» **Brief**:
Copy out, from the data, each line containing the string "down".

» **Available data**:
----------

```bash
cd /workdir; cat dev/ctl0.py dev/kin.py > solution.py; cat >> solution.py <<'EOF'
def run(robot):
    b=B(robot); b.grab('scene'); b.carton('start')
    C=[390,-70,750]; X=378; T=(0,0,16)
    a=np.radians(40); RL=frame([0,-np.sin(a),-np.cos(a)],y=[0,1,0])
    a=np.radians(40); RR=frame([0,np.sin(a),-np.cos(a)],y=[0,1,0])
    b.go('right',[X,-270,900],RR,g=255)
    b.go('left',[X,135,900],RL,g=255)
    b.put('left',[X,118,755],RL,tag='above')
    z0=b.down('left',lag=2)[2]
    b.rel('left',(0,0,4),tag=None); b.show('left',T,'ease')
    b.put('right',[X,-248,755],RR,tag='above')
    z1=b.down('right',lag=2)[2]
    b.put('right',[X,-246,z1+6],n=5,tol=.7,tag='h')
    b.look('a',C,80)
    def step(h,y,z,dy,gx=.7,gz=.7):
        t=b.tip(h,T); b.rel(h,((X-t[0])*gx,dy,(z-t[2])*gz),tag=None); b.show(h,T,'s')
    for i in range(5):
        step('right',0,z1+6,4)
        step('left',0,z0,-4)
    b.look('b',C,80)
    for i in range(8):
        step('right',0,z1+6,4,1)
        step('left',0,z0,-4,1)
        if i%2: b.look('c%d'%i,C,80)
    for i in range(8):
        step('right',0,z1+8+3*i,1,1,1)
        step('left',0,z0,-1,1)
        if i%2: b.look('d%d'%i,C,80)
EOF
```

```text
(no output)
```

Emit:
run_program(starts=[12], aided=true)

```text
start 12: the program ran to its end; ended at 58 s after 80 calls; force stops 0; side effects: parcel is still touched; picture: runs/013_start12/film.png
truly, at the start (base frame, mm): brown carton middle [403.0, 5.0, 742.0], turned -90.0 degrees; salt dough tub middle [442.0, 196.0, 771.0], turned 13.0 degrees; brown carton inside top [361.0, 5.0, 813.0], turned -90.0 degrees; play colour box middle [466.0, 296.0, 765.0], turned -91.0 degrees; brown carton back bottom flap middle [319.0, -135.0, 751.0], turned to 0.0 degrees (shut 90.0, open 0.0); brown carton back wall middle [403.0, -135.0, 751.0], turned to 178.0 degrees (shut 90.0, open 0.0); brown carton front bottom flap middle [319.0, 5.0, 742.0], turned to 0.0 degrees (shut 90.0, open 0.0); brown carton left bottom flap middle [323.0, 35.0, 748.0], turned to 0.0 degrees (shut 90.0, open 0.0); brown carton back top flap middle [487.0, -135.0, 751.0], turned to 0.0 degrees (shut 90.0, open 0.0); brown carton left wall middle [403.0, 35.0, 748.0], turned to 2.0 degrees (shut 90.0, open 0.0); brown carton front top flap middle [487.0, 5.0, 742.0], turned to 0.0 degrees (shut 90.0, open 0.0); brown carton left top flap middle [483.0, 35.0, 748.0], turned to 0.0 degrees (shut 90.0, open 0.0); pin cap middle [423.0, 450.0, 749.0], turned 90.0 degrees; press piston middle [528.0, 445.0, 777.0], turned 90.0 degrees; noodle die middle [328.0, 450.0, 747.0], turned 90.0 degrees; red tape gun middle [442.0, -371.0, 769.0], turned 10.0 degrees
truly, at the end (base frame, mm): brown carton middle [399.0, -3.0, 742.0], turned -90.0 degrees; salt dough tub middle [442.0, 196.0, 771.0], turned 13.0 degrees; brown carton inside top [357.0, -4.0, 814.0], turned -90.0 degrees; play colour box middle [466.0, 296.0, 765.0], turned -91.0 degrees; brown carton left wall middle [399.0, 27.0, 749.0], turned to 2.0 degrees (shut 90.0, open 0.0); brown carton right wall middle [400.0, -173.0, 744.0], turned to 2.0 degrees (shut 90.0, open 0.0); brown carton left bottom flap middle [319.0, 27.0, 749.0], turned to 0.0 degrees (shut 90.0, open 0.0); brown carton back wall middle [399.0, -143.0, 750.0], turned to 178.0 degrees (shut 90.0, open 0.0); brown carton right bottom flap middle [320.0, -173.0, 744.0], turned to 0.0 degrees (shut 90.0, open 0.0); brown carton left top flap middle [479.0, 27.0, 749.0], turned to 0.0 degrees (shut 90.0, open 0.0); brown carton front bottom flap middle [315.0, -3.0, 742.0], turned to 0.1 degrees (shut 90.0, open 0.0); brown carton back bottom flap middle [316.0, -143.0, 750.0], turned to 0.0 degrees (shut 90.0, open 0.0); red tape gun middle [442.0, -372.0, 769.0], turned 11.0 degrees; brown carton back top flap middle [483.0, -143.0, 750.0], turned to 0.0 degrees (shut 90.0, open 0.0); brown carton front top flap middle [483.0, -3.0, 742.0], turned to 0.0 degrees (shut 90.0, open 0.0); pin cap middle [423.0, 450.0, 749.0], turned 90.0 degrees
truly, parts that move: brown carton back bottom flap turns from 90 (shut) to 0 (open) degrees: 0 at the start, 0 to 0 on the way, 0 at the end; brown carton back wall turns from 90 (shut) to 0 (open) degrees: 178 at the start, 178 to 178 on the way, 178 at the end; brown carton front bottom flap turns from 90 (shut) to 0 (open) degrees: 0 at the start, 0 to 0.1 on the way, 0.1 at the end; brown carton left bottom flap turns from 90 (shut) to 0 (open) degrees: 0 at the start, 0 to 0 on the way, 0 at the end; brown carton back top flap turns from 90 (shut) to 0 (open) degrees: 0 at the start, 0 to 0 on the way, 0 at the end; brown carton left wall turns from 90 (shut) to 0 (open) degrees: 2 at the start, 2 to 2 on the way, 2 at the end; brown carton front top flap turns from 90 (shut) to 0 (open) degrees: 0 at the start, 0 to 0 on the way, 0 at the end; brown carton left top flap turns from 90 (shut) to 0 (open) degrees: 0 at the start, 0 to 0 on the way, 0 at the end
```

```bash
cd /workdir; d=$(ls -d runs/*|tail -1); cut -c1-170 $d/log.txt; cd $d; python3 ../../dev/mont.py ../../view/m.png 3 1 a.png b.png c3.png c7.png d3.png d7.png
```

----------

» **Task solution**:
    z0=b.down('left',lag=2)[2]
    z1=b.down('right',lag=2)[2]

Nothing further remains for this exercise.